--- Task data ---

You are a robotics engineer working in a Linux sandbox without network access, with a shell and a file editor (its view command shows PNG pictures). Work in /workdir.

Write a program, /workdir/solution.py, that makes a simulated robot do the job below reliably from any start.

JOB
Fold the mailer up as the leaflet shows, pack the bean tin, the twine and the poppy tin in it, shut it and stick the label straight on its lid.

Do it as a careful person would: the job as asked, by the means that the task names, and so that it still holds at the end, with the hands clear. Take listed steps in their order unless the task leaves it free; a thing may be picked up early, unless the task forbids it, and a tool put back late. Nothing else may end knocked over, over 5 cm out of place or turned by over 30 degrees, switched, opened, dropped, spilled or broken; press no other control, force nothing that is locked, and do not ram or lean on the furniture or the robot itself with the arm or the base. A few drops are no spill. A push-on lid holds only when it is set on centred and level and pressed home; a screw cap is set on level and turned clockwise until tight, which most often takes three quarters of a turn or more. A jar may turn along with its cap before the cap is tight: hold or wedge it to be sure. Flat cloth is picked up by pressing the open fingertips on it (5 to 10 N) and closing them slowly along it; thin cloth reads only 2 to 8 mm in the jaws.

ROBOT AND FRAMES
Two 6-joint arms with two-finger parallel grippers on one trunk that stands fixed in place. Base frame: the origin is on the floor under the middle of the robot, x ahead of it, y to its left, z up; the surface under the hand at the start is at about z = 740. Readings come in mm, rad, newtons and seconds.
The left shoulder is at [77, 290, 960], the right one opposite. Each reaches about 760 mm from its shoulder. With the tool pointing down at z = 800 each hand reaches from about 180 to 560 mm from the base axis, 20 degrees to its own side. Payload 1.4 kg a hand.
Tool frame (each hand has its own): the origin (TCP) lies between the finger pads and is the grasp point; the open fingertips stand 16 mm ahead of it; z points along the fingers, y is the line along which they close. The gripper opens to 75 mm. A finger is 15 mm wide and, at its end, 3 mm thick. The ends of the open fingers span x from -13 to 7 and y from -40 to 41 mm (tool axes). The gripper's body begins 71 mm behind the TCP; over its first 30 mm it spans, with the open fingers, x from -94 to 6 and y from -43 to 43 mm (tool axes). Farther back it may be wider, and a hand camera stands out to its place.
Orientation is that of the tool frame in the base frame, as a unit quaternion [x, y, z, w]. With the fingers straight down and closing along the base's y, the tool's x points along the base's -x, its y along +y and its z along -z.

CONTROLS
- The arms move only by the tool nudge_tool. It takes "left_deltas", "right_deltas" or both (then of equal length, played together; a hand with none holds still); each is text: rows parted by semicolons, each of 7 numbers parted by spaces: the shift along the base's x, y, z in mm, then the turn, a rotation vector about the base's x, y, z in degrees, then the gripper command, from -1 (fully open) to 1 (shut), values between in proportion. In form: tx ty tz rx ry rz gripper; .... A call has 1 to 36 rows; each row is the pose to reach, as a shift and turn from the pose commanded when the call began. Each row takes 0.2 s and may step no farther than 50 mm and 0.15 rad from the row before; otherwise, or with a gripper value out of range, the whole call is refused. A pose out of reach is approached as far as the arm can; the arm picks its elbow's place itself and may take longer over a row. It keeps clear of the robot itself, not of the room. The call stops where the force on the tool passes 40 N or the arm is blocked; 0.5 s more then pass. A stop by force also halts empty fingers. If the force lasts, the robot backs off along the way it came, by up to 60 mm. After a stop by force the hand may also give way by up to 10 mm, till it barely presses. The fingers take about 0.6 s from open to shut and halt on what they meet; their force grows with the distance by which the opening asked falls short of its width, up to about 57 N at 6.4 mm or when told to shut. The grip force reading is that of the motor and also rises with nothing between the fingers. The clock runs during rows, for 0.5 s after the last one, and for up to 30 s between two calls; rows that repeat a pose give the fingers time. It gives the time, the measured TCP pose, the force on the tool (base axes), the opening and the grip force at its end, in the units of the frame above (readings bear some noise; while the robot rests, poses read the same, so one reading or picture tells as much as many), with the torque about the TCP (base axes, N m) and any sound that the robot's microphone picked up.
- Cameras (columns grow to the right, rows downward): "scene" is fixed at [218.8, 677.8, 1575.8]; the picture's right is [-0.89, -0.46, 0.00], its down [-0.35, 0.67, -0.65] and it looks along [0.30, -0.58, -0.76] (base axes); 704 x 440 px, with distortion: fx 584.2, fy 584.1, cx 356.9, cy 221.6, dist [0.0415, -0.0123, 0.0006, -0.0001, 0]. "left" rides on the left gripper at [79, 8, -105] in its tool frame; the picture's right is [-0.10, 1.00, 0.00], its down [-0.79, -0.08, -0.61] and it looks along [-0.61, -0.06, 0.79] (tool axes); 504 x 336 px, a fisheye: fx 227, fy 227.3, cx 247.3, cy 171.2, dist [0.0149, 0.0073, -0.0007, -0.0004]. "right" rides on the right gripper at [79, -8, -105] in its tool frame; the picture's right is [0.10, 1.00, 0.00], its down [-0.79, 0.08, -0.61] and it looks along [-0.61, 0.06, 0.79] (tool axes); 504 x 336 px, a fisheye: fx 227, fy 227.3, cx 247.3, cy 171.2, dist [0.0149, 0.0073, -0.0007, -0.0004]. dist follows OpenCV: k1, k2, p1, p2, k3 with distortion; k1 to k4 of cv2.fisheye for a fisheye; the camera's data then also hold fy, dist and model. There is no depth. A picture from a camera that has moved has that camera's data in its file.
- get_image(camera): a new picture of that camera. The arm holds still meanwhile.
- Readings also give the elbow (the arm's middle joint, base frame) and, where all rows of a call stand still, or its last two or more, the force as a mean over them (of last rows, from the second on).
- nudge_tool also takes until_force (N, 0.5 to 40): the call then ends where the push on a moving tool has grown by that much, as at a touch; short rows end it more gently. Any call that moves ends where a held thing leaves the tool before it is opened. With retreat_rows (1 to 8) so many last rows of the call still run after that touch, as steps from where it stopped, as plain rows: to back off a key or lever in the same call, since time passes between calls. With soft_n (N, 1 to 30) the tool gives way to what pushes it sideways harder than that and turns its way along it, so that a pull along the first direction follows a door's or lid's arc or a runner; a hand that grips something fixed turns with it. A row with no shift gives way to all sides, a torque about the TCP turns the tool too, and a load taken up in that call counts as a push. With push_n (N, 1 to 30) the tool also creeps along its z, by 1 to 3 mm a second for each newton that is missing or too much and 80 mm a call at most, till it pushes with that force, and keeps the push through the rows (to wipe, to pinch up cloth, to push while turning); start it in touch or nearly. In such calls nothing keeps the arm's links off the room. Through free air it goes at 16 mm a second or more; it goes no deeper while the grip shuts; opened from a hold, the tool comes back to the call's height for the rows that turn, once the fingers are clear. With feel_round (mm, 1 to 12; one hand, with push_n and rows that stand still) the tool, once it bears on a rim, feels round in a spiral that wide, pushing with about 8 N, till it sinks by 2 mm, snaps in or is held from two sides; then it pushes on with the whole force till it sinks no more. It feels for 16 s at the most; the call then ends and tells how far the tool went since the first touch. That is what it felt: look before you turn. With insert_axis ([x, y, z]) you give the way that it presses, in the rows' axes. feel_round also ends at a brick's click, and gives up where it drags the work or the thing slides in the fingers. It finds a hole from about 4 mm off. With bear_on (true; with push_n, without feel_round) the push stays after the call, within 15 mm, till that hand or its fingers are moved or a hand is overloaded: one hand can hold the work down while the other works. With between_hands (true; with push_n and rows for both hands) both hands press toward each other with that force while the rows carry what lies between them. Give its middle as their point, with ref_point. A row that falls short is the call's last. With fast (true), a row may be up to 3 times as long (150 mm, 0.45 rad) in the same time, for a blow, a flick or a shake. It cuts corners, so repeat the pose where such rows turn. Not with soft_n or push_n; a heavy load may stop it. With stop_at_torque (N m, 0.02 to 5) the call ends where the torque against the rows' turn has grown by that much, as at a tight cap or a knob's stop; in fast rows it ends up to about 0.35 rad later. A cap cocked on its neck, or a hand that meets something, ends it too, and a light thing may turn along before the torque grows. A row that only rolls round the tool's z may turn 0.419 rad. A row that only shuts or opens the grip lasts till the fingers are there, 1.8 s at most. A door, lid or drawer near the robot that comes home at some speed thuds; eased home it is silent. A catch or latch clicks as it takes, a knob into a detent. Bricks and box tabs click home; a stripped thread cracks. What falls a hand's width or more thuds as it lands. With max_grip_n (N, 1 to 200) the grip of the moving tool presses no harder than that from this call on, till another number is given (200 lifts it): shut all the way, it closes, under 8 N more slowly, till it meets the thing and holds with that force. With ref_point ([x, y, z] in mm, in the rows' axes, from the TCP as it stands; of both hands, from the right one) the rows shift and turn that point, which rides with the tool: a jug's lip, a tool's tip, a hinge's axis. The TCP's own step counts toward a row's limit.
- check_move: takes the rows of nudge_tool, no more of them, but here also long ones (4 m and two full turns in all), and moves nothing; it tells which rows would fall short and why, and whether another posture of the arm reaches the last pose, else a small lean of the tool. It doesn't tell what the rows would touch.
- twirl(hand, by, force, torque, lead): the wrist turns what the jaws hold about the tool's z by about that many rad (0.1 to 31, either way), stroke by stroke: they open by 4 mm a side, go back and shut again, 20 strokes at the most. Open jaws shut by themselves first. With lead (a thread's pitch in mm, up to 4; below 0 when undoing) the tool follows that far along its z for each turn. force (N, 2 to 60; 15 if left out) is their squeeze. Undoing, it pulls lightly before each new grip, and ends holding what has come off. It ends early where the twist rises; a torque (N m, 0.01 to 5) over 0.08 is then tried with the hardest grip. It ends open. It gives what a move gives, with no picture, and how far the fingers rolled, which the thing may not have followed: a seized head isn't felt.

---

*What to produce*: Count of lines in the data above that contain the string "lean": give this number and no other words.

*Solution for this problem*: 2